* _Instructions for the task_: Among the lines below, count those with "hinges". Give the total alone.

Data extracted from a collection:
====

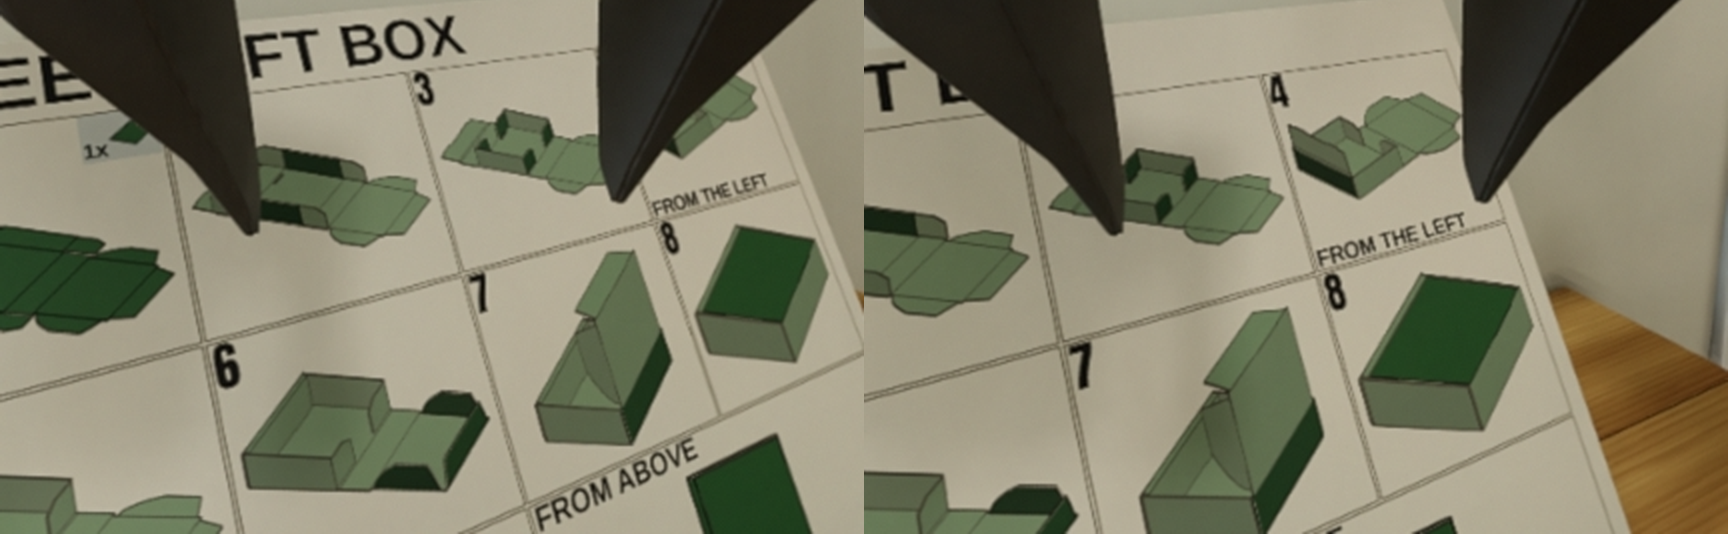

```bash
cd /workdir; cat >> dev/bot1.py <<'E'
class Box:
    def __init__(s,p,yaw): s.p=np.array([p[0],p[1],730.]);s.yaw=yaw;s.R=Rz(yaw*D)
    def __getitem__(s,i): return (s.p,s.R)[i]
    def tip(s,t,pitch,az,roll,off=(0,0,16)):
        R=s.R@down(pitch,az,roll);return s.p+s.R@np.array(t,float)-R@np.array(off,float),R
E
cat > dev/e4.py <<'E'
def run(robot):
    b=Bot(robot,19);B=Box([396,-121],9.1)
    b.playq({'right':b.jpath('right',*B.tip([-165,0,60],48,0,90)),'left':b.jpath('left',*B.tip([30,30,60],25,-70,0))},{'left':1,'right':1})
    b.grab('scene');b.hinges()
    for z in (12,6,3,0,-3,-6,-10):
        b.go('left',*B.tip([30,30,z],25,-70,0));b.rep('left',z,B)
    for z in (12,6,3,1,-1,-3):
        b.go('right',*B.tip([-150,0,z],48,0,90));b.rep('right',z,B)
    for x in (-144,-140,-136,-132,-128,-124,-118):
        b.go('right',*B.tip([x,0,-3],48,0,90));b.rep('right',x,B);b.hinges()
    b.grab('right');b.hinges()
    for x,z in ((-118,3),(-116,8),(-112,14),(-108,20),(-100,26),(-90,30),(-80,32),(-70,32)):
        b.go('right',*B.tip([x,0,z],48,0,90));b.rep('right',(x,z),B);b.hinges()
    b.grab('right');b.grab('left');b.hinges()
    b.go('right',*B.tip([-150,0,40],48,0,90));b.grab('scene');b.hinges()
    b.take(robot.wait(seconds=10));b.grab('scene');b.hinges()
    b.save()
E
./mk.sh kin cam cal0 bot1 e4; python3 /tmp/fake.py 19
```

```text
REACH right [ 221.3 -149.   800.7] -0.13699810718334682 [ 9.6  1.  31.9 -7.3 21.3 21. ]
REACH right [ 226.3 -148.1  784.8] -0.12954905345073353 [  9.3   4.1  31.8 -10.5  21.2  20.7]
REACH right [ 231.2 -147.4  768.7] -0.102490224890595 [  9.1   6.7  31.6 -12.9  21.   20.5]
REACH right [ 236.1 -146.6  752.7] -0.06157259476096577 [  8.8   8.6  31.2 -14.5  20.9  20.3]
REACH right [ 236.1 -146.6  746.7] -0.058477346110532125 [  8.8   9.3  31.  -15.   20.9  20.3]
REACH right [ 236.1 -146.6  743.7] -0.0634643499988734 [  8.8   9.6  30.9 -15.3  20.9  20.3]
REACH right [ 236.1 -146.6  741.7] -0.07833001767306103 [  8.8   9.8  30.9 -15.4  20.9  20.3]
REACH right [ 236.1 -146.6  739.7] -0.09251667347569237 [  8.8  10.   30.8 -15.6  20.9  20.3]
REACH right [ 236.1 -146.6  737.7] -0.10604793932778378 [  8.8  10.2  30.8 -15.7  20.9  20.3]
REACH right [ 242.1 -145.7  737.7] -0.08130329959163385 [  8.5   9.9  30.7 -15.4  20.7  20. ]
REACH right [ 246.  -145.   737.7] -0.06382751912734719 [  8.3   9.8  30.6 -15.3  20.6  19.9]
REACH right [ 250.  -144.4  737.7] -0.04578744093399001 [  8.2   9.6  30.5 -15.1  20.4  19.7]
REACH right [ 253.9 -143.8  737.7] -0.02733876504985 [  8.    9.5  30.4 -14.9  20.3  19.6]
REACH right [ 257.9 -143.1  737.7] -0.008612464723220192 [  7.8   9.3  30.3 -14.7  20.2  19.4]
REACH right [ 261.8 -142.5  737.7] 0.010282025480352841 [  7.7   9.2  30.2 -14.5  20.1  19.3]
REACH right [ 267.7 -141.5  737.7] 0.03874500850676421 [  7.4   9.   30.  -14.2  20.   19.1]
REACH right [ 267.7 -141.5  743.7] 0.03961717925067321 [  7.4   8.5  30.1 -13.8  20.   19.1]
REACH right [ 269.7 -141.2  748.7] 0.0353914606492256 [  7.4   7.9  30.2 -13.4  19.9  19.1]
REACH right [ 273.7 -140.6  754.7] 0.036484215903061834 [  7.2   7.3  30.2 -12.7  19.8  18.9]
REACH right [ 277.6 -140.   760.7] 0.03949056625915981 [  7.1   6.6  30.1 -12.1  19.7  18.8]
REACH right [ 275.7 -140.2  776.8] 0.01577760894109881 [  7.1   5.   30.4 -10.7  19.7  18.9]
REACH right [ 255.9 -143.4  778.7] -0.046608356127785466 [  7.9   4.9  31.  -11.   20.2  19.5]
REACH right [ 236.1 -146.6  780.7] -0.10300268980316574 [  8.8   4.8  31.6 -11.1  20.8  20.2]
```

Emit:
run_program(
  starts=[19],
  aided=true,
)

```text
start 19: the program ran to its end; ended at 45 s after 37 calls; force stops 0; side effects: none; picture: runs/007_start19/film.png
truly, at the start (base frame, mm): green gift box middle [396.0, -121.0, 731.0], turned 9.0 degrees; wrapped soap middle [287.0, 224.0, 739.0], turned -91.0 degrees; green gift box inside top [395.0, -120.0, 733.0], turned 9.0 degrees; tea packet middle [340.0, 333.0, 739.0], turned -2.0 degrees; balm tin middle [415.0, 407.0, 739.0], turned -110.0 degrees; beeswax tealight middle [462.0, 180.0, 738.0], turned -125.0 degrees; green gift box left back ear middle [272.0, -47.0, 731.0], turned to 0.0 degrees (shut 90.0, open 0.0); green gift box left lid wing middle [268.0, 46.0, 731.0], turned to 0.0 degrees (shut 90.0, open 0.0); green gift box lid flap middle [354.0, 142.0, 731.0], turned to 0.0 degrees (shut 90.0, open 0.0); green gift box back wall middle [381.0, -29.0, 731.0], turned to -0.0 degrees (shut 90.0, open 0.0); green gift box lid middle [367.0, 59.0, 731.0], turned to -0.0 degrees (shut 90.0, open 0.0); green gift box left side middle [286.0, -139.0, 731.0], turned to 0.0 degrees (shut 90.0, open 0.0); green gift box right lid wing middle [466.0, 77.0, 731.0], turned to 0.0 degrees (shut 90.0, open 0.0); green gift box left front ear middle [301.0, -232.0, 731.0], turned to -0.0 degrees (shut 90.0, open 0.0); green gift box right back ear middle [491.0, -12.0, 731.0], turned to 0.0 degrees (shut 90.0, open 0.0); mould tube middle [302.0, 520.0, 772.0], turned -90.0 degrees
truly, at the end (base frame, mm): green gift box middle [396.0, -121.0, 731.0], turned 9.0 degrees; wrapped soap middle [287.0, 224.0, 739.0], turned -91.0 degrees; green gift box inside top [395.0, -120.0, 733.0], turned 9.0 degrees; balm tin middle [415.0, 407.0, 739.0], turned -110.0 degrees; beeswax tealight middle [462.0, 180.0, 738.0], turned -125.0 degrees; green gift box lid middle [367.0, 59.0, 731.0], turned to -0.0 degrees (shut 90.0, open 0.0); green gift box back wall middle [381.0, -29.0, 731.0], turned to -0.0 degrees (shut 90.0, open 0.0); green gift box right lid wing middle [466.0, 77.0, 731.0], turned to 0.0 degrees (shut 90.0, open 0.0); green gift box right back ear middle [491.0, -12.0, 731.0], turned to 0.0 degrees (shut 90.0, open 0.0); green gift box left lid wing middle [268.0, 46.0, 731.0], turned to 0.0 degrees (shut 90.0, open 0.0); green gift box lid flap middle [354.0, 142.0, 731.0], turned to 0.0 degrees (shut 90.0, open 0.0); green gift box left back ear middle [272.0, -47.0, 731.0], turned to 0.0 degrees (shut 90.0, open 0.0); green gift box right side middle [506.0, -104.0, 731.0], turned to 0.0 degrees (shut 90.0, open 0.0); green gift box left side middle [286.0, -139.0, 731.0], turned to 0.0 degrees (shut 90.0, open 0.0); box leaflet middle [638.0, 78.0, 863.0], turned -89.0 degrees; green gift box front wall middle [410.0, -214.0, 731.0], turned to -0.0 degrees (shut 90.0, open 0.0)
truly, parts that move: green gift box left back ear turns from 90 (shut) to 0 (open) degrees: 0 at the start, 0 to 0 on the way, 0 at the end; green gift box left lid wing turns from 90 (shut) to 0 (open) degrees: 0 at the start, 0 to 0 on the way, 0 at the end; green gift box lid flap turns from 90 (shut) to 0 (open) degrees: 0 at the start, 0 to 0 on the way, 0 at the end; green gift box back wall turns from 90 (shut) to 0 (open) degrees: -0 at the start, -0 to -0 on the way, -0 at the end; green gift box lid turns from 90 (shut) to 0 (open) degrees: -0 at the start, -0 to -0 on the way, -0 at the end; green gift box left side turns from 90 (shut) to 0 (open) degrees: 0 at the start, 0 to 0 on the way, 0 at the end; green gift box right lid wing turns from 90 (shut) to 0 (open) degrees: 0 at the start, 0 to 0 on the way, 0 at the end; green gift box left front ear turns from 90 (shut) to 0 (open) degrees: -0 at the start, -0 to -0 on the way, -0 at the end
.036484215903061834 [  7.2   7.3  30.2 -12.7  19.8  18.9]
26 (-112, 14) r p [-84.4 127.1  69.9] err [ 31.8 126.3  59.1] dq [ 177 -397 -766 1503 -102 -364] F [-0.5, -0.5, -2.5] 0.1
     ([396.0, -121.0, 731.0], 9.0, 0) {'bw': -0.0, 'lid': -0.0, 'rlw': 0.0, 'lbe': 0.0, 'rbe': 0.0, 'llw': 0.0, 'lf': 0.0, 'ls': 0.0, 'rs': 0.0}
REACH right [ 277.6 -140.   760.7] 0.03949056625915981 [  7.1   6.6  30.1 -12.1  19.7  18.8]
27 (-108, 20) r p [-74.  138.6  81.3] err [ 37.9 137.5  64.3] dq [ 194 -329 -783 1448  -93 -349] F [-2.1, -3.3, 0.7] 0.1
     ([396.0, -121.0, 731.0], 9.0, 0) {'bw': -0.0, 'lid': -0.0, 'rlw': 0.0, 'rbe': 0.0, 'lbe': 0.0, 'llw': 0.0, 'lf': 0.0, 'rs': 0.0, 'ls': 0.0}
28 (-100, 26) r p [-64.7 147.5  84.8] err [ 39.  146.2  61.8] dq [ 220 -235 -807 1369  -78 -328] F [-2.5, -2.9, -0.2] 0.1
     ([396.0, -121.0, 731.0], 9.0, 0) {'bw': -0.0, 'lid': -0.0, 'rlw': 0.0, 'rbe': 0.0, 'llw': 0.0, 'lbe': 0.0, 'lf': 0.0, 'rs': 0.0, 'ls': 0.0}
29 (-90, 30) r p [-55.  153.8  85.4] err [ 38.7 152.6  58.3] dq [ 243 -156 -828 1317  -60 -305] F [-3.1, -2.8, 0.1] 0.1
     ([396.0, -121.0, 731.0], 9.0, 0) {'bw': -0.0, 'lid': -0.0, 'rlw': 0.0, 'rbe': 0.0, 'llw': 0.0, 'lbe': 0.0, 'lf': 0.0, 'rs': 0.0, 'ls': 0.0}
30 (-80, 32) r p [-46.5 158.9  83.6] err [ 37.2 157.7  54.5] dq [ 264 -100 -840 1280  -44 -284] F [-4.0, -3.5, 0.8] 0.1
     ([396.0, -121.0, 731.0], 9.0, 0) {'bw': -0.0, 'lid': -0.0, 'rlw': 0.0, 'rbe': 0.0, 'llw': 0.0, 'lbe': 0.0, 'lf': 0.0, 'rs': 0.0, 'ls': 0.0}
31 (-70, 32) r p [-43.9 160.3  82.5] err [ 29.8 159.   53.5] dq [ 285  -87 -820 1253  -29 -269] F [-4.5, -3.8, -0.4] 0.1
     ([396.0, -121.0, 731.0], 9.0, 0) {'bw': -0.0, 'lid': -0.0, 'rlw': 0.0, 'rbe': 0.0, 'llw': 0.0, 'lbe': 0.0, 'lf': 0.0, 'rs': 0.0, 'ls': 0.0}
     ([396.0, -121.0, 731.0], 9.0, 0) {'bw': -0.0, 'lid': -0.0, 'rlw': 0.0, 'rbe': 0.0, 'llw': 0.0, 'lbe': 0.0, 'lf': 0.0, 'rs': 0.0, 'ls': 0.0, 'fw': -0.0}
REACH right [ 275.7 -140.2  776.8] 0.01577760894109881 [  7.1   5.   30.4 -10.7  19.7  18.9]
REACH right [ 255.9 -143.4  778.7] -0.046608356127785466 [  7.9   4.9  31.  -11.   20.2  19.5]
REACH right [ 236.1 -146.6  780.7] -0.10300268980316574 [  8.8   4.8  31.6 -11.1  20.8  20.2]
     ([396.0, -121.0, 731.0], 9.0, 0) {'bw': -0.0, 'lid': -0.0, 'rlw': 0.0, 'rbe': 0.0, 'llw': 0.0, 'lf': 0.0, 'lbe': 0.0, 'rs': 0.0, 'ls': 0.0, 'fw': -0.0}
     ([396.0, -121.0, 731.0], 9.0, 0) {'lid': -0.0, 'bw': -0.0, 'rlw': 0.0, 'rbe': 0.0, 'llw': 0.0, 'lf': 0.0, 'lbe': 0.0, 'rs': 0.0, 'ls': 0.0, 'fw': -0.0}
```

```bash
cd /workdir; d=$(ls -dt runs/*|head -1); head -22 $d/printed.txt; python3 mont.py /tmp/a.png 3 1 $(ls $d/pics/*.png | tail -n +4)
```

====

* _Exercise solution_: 7